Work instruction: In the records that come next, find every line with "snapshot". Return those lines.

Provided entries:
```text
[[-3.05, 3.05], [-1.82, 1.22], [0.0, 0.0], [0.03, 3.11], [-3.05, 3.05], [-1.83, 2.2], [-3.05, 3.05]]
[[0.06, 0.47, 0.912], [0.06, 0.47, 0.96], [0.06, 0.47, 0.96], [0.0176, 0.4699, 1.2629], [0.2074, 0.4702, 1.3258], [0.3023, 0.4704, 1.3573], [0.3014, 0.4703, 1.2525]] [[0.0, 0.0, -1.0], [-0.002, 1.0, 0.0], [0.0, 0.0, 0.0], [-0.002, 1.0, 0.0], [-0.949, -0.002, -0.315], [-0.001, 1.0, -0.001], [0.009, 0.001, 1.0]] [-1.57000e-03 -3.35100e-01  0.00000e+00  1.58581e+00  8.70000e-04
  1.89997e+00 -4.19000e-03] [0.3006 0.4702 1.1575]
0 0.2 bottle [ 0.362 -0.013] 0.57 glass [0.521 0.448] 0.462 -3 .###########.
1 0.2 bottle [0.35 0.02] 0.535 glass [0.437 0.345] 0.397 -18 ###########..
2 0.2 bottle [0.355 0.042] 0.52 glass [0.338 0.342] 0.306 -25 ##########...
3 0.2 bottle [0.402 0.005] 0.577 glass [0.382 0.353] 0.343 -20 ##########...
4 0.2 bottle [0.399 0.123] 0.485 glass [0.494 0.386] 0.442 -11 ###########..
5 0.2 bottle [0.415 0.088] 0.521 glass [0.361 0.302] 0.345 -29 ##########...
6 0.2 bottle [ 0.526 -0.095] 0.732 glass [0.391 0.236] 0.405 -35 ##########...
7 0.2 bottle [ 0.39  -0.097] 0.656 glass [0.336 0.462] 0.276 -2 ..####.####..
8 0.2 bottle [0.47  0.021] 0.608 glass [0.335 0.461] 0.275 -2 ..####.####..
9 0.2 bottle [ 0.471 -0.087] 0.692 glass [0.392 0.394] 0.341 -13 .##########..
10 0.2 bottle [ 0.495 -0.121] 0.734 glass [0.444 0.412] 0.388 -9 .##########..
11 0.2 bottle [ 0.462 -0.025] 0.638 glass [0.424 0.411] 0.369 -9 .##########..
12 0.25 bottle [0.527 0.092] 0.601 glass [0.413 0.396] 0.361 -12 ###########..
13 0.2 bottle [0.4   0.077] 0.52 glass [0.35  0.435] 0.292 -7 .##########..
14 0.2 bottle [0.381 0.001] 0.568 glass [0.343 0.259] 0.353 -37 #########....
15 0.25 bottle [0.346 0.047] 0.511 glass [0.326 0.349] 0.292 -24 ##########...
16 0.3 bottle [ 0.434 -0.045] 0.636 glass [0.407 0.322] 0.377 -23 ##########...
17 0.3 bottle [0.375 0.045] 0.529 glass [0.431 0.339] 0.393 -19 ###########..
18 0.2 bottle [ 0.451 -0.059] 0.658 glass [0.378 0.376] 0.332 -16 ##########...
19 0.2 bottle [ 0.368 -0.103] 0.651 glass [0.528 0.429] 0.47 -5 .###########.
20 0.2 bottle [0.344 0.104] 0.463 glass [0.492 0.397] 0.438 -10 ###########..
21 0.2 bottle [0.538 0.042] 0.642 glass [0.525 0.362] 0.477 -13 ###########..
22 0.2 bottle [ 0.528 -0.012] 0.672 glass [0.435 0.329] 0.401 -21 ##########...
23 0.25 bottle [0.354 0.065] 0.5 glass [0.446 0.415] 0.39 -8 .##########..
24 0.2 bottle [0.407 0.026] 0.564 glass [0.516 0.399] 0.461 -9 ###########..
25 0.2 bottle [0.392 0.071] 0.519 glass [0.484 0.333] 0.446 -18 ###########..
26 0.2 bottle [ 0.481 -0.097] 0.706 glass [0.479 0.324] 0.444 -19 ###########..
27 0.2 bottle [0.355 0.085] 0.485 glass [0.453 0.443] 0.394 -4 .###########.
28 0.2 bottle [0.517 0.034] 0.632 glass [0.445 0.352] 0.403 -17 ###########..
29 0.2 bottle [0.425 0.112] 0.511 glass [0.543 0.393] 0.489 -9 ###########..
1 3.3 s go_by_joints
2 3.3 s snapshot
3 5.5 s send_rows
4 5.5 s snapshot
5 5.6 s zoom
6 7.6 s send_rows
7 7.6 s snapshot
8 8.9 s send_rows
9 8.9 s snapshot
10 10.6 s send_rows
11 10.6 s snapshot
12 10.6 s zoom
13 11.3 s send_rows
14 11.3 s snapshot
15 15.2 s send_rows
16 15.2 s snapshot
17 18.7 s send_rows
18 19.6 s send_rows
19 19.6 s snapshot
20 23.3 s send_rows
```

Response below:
2 3.3 s snapshot
4 5.5 s snapshot
7 7.6 s snapshot
9 8.9 s snapshot
11 10.6 s snapshot
14 11.3 s snapshot
16 15.2 s snapshot
19 19.6 s snapshot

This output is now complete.